Studio album by Einstürzende Neubauten
- Released: February 10, 2004
- Recorded: August 2002 – June 2003
- Genre: Experimental; industrial;
- Length: 66:56
- Label: Mute
- Producer: Einstürzende Neubauten

Einstürzende Neubauten chronology
| Silence Is Sexy (2000) | Perpetuum Mobile (2004) | Alles wieder offen (2007) |

= Perpetuum Mobile (album) =

Perpetuum Mobile is the ninth full-length studio album by the industrial band Einstürzende Neubauten. It was released in 2004 on Mute Records.
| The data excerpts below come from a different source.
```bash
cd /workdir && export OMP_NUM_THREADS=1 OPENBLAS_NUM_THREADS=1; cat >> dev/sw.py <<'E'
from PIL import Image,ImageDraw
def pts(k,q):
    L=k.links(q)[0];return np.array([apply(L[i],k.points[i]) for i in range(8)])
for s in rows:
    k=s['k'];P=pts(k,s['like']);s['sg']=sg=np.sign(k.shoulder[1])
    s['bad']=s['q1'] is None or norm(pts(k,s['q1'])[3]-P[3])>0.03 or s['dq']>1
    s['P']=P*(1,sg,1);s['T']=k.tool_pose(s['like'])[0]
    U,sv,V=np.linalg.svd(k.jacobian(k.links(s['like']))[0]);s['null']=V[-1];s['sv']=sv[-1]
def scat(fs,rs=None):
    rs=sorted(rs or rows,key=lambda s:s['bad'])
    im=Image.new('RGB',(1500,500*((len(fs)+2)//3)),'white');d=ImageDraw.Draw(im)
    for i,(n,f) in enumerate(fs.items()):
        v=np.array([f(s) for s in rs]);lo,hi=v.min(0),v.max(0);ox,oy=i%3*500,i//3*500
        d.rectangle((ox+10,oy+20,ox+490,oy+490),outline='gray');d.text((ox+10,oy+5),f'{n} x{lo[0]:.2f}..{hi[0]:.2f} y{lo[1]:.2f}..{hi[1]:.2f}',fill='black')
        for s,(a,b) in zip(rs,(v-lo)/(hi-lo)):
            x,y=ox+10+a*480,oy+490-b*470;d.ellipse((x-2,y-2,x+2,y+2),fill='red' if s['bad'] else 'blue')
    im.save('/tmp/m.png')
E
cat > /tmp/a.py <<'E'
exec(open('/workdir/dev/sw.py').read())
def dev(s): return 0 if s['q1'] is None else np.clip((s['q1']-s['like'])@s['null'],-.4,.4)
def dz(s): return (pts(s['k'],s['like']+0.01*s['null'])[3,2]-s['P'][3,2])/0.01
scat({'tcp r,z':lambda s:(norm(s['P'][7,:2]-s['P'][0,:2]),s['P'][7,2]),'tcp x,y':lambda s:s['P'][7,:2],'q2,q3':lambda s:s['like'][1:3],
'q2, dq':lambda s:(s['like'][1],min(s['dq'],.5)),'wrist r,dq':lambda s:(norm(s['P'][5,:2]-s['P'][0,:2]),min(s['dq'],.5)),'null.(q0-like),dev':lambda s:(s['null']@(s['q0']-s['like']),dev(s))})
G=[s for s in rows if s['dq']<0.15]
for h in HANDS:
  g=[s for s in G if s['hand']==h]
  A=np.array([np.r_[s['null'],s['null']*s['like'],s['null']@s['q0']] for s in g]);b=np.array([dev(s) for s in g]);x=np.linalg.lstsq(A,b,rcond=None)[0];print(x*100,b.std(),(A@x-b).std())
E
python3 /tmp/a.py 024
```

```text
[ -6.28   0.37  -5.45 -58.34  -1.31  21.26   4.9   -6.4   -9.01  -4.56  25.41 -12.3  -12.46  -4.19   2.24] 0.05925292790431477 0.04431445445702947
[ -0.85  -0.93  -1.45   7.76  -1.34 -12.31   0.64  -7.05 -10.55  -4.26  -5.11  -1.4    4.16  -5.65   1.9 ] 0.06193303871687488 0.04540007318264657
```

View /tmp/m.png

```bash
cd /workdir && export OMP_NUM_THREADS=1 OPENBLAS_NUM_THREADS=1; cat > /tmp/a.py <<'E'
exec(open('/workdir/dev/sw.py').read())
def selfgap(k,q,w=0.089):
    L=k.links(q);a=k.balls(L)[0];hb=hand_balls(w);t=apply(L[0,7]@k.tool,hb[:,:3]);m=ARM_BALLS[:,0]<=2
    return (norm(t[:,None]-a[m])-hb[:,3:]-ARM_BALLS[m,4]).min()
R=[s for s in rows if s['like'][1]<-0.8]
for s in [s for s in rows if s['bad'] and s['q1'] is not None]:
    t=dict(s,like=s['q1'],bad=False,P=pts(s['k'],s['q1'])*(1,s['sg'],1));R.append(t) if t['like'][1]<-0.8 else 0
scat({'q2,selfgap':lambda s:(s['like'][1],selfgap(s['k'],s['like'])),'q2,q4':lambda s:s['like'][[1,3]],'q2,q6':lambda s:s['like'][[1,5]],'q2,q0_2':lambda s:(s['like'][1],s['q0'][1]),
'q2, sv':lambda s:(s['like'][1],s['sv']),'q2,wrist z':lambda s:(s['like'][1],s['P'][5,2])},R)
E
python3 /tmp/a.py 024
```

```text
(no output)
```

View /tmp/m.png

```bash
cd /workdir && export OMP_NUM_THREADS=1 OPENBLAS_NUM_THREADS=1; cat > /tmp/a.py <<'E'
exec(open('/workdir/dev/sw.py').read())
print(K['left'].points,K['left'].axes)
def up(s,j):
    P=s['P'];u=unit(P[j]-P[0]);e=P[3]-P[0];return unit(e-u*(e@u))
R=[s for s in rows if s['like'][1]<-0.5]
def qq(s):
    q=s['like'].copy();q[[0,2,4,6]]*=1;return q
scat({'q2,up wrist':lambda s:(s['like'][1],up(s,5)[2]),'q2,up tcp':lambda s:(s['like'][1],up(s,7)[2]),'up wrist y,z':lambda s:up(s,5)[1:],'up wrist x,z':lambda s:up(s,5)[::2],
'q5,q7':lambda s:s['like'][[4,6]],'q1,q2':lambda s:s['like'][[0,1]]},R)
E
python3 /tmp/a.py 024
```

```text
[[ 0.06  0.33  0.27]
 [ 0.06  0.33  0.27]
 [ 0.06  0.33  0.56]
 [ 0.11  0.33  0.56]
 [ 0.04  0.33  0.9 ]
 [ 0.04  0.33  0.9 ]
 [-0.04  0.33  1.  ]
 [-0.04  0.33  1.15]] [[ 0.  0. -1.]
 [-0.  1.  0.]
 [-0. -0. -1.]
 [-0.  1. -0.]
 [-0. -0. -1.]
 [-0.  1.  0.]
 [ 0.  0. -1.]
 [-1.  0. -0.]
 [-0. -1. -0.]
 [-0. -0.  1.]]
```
The album is an offshoot of the band's first fans-only recording experiment, and was released in part to facilitate a world tour.

Professional ratings
Review scores
| Source | Rating |
| Allmusic |  |
| Pitchfork Media | (7.5/10) |
| The Guardian |  |

== Track listing ==
1. “Ich gehe jetzt” ("I am going now") – 3:31
2. “Perpetuum Mobile” ("Perpetual Motion") – 13:41
3. “Ein leichtes leises Säuseln” ("A Low, Light Murmur") – 4:31
4. “Selbstportrait mit Kater” ("Self-Portrait with Hangover") – 6:12
5. “Boreas” – 3:59
6. “Ein seltener Vogel” ("A Rare Bird") – 9:14
7. “Ozean und Brandung” ("Ocean and Surf") – 3:44
8. “Paradiesseits” ("Paradising") – 4:07
9. “Youme & Meyou” – 4:39
10. “Der Weg ins Freie” ("The Way into the Open") – 4:04
11. “Dead Friends (Around the Corner)” – 5:14
12. “Grundstück” ("Plot of land") – 3:41

== Themes ==
Perpetuum Mobile contains overarching references to its namesake perpetuum mobile (the musical term) and to perpetual motion (the physical concept). Other ideas include Boreas, Ararat (of note both for the Einstürzende Neubauten song "Armenia" and Mount Ararat), travel and airplanes, and rare birds.